Cases heard by the Appeal Board of the FSB often provide more stringent legal certainty to matters in the financial services industry, particularly in so far as decisions by the FSB itself and the FAIS Ombud are concerned.
We commented before on some cases where the grounds for appeal border on the absurd, seasoned by a strong helping of arrogance. The latest case sets new standards in this regard.
The Registrar’s decision
On 28 April 2017, the FSB debarred the appellant from rendering financial services for a period of five years, based on the following grounds:
1. The appellant no longer met the requirements contemplated in section 8 of the FAIS Act with reference to character qualities of honesty and integrity; and
2. contravened sections 2 and 3(1)(d) of the General Code of Conduct
This stemmed from the fact that the appellant submitted fictitious and/or fraudulent Discovery HIV and Pathology Screening Request Forms for purposes of undergoing blood tests in respect of policy applications for his clients. These forms were found to be fictitious and/or fraudulent in that the appellant’s clients’ signatures appearing thereon were forged.

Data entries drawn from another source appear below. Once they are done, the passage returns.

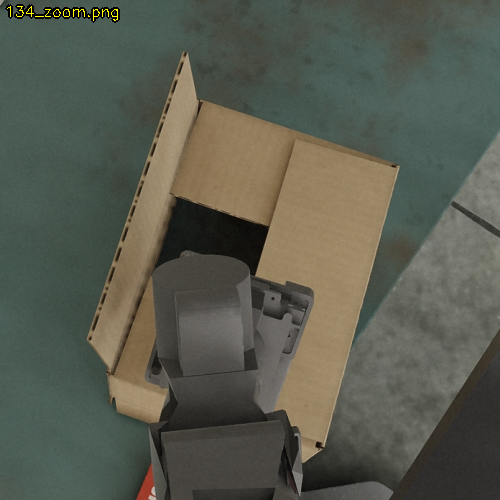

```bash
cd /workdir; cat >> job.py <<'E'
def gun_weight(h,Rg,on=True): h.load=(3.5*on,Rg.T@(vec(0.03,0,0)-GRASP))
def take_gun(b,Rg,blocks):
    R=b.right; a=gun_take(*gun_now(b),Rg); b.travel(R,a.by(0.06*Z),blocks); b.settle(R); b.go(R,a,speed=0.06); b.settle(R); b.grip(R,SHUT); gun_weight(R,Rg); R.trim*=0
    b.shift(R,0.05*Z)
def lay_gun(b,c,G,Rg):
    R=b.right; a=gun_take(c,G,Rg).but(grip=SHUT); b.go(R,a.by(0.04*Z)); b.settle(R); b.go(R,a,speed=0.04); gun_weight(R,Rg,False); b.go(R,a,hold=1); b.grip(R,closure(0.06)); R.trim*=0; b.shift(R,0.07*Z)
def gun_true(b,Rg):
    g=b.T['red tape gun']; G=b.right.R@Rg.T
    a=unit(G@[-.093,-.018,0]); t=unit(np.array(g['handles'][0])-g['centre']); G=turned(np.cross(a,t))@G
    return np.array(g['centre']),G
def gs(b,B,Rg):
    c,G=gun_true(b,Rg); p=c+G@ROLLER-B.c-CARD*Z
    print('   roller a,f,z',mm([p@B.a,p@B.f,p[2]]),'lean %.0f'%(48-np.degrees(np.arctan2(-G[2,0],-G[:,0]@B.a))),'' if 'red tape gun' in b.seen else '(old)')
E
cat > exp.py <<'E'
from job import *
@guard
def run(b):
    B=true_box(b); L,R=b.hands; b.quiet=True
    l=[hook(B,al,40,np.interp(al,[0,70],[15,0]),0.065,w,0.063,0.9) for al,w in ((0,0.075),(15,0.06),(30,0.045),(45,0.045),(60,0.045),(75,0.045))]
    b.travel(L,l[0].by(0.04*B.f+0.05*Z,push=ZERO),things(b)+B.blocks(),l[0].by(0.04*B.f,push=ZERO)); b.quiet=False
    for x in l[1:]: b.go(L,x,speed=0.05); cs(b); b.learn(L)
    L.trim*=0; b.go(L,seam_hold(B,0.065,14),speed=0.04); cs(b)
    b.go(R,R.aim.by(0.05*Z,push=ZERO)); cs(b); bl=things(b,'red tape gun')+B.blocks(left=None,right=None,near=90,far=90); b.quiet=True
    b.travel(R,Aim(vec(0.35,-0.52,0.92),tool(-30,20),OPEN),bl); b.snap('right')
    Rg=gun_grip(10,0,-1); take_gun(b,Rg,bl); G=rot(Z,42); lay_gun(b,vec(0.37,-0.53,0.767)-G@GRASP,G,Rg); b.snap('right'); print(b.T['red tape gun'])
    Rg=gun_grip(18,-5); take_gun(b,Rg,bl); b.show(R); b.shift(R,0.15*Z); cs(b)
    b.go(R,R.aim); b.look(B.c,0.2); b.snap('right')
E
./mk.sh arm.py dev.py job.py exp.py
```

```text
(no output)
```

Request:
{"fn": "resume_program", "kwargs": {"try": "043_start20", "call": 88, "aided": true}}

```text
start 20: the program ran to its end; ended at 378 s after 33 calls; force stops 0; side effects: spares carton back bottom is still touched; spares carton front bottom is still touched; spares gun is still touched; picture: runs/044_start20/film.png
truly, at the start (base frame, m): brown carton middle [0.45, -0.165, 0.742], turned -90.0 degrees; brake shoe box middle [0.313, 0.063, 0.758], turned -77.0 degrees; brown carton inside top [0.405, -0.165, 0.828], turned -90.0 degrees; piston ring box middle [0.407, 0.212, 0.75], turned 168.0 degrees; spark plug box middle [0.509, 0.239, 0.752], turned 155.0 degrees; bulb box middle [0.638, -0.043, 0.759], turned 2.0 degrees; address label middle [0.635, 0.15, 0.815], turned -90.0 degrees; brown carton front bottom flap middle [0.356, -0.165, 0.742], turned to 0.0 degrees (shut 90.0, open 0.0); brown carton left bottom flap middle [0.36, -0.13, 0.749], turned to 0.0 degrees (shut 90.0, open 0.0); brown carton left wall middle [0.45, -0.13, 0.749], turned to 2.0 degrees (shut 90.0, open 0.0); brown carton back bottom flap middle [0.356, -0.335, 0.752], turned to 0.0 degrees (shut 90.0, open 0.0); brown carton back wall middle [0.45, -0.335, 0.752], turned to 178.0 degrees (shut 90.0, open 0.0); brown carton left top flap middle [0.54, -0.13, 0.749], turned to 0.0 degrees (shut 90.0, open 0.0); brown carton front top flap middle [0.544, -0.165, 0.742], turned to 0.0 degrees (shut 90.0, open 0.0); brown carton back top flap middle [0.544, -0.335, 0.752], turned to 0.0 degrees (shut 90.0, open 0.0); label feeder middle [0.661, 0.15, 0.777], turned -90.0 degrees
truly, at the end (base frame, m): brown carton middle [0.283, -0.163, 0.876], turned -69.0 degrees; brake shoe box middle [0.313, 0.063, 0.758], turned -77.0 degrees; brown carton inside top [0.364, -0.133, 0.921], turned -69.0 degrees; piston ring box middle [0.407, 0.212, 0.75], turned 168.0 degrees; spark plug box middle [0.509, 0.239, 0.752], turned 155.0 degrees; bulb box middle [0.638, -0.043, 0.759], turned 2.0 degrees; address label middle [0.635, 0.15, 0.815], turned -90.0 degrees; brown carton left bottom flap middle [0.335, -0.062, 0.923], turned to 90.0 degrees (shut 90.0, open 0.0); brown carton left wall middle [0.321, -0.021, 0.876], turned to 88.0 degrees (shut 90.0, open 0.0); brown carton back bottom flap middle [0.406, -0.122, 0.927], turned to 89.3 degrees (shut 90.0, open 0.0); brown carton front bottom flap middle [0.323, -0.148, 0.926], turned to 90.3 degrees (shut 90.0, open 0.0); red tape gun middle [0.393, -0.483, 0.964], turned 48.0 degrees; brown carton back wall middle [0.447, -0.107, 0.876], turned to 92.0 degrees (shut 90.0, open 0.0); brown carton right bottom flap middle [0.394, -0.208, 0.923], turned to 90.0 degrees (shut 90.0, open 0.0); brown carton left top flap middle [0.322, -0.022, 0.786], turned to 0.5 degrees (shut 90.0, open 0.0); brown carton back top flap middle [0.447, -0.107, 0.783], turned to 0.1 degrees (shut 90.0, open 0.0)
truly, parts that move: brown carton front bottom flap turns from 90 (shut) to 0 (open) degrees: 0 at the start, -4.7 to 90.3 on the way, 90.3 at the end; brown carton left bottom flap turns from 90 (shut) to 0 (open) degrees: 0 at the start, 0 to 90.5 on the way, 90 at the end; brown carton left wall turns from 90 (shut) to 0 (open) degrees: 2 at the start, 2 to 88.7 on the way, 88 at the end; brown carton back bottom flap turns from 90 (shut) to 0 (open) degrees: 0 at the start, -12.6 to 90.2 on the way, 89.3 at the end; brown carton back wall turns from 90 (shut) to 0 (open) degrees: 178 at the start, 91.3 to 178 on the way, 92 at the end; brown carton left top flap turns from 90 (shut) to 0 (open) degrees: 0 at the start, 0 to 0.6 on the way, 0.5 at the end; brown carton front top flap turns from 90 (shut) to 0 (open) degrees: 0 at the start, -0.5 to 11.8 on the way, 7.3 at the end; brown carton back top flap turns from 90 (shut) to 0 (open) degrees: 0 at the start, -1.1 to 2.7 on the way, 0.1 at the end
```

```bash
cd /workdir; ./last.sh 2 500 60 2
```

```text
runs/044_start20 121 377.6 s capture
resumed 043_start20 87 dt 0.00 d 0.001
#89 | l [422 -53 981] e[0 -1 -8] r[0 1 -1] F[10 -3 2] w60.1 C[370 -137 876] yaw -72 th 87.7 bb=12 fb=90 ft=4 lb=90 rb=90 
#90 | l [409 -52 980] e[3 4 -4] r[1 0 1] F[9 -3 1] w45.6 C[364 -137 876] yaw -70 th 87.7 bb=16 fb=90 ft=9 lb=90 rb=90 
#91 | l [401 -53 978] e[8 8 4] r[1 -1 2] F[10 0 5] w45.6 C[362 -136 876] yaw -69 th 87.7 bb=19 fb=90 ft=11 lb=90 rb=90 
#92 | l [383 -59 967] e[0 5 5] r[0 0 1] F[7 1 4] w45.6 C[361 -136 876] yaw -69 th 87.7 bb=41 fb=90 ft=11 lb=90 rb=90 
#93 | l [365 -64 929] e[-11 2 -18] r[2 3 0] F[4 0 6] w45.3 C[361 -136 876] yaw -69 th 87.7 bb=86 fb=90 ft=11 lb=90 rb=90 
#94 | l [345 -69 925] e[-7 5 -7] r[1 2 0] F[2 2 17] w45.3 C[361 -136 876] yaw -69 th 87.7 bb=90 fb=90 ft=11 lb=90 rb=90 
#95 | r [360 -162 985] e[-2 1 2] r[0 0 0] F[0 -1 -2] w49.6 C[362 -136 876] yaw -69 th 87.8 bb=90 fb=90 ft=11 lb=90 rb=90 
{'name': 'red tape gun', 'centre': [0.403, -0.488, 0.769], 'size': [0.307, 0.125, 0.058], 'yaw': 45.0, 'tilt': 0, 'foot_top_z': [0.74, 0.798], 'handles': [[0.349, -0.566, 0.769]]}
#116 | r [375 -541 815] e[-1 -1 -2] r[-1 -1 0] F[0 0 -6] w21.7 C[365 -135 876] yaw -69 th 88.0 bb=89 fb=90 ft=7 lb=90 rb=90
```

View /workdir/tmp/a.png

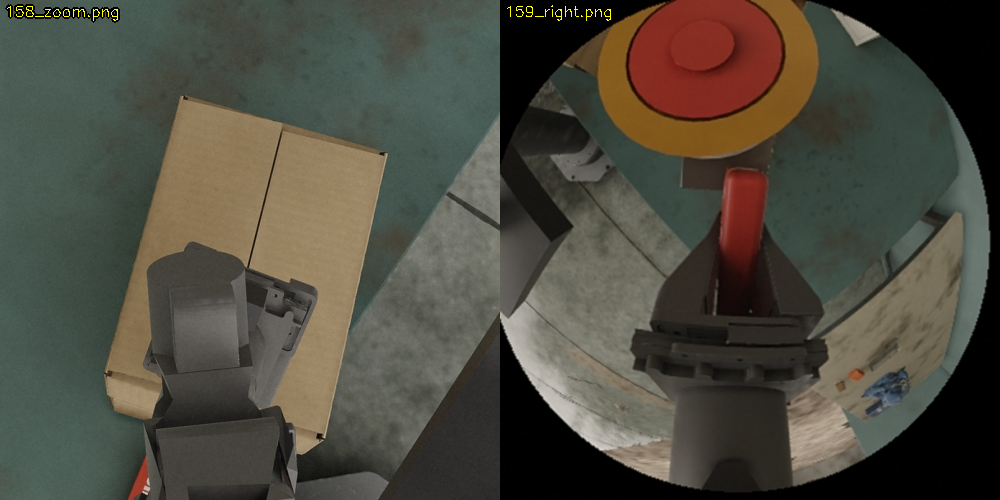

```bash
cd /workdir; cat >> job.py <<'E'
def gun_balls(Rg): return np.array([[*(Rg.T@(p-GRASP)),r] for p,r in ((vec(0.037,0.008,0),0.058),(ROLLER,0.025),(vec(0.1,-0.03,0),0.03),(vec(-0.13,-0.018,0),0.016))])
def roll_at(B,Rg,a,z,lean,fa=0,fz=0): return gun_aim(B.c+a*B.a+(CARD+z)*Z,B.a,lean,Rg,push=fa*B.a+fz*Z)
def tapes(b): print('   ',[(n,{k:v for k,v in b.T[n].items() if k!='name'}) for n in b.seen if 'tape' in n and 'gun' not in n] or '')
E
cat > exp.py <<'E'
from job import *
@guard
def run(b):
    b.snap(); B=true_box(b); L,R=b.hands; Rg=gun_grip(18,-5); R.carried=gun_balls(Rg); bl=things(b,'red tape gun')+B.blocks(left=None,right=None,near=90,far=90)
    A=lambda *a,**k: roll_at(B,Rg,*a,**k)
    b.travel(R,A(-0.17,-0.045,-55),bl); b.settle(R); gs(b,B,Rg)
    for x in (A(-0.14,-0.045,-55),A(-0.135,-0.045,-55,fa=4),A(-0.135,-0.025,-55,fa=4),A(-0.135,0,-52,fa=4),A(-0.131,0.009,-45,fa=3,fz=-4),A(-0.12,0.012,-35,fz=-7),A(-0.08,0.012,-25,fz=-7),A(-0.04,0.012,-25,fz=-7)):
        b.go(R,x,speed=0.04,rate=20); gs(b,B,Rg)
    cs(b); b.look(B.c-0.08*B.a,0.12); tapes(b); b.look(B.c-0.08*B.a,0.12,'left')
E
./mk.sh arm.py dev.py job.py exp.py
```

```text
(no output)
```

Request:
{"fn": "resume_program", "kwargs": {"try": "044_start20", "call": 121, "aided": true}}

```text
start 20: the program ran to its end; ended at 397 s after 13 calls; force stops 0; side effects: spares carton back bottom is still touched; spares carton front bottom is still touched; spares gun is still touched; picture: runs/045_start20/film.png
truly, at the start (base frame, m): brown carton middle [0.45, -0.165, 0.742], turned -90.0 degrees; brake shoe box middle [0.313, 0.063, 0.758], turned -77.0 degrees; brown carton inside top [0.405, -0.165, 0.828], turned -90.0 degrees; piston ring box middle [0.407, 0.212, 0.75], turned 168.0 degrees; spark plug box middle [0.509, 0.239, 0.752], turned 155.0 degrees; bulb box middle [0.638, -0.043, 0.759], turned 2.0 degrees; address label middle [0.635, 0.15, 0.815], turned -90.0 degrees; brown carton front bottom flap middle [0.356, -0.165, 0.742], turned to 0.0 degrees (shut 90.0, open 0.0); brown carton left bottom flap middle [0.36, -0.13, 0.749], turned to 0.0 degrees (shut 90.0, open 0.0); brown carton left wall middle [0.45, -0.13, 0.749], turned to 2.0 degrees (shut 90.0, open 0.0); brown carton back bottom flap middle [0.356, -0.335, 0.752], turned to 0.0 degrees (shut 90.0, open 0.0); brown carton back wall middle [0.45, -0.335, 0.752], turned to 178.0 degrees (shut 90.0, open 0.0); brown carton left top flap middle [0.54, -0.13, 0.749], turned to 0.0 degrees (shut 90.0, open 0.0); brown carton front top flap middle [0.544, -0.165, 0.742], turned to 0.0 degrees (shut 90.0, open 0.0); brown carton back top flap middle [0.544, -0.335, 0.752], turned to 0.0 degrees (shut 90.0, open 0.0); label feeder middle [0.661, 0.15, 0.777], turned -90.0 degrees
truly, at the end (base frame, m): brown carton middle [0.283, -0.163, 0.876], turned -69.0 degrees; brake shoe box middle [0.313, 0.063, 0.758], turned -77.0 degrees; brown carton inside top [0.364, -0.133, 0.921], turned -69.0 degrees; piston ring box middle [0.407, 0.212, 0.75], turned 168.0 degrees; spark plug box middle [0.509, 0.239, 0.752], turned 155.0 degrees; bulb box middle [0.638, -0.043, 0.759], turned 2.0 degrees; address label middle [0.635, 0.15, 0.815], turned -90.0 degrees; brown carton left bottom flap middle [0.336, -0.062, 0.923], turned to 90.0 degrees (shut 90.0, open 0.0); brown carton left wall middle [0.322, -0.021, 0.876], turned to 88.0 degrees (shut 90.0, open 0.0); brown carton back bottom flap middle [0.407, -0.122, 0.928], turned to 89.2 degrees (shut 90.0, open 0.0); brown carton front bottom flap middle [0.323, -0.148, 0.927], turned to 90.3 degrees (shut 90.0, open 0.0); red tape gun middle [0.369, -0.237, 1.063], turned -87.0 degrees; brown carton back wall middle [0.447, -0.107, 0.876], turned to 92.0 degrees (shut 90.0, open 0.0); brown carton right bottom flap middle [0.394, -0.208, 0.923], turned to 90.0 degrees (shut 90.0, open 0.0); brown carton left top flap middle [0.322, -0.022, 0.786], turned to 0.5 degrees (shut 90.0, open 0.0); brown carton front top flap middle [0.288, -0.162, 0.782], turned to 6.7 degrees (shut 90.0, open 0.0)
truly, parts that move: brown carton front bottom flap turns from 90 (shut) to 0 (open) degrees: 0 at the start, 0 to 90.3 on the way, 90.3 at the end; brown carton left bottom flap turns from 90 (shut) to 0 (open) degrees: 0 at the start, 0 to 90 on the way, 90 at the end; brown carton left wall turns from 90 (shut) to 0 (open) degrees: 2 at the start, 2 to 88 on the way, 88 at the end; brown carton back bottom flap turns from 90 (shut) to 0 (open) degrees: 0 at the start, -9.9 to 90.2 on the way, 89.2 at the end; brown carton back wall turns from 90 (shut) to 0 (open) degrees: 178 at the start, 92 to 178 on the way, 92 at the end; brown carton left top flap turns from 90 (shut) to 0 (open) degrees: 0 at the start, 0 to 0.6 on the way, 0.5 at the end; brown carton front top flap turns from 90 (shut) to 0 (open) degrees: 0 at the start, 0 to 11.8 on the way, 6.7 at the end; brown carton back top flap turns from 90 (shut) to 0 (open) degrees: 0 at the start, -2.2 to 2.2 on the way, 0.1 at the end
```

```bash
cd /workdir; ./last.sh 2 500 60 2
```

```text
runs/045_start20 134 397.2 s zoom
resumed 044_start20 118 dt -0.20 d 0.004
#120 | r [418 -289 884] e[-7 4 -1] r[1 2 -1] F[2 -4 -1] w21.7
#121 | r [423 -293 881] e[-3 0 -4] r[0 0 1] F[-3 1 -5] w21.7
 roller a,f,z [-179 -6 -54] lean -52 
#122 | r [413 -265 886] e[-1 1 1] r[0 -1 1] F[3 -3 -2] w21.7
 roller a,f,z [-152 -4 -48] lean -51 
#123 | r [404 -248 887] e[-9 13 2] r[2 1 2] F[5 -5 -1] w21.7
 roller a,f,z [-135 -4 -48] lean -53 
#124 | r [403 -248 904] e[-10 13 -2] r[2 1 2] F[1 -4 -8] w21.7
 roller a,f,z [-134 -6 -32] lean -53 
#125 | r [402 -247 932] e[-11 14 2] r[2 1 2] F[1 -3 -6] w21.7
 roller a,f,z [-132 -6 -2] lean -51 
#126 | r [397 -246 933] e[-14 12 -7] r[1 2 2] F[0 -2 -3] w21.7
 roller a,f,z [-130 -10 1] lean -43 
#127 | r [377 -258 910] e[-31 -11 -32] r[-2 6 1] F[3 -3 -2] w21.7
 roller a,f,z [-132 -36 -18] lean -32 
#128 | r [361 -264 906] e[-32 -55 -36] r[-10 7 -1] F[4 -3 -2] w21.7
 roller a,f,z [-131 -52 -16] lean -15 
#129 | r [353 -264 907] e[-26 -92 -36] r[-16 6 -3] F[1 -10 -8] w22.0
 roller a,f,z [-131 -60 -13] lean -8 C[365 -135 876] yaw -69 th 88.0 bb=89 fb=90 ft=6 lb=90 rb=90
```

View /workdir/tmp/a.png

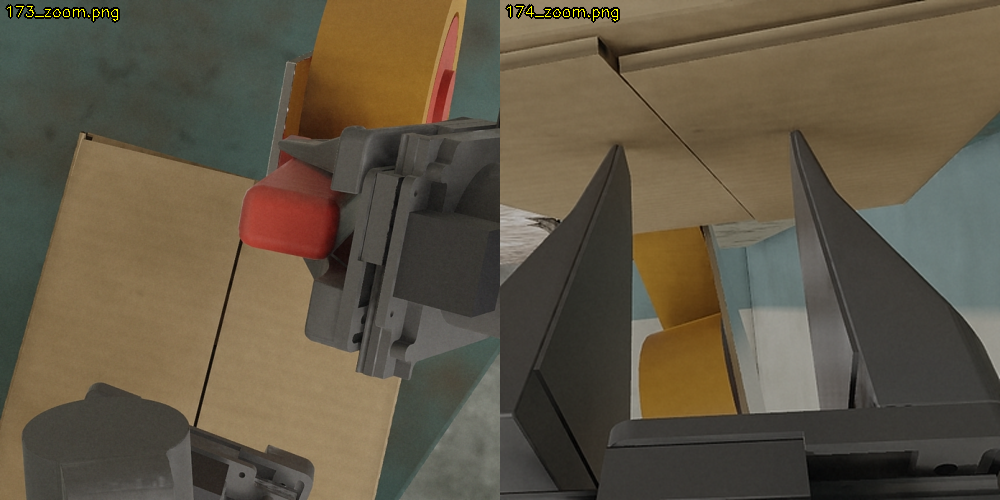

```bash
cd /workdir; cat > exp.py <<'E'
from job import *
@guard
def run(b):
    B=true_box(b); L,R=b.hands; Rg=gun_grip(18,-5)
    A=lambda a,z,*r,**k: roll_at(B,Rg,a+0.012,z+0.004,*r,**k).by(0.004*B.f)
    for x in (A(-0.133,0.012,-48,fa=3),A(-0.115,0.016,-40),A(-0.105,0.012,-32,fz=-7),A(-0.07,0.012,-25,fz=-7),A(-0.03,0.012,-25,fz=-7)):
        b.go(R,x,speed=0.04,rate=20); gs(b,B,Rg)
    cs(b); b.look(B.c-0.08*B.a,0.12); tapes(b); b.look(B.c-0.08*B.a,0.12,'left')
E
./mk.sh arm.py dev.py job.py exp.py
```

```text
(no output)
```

The appellant colluded with an employee and former employee of Lancet to identify other patients with favourable blood screening results and to swop the appellant’s clients’ blood samples with extra samples of these other patients.
The appellant’s case
1. The Registrar could not rely on the handwriting examination reports of Discovery’s expert (Mr Van Vuuren) to substantiate the appellant’s disbarment as van Vuuren’s expertise was not established;
2. No reliance could be placed on the evidence of the two Lancet’s employees implicating the appellant due to their contradictory evidence. According to the appellant, it could well have been that they ran a scam on their own;
3. The Registrar failed to follow due process and her actions were one sided and biased and lacked objectivity;
4. Lastly, should the Appeal Board find that the Registrar was justified to debar the appellant, the debarment period was too harsh.
The Appeal Board findings
“The appellant was in the course of the protracted investigation confronted with many allegations, confirmed by affidavits, concerning his misconduct. The appellant chose, through his former attorneys of record, to avoid the issues, attack the messenger and the character of the some of the witnesses and to raise contrived procedural issues. The obvious stratagem was to delay the day of reckoning. What is glaringly absent is the appellant’s version of the facts.” (This reminds me of someone else who shall remain nameless – editor)
“This immediately puts to rest the third point, which was that the Registrar should have allowed the appellant to cross-examine the witnesses. There were no bona fide factual disputes.”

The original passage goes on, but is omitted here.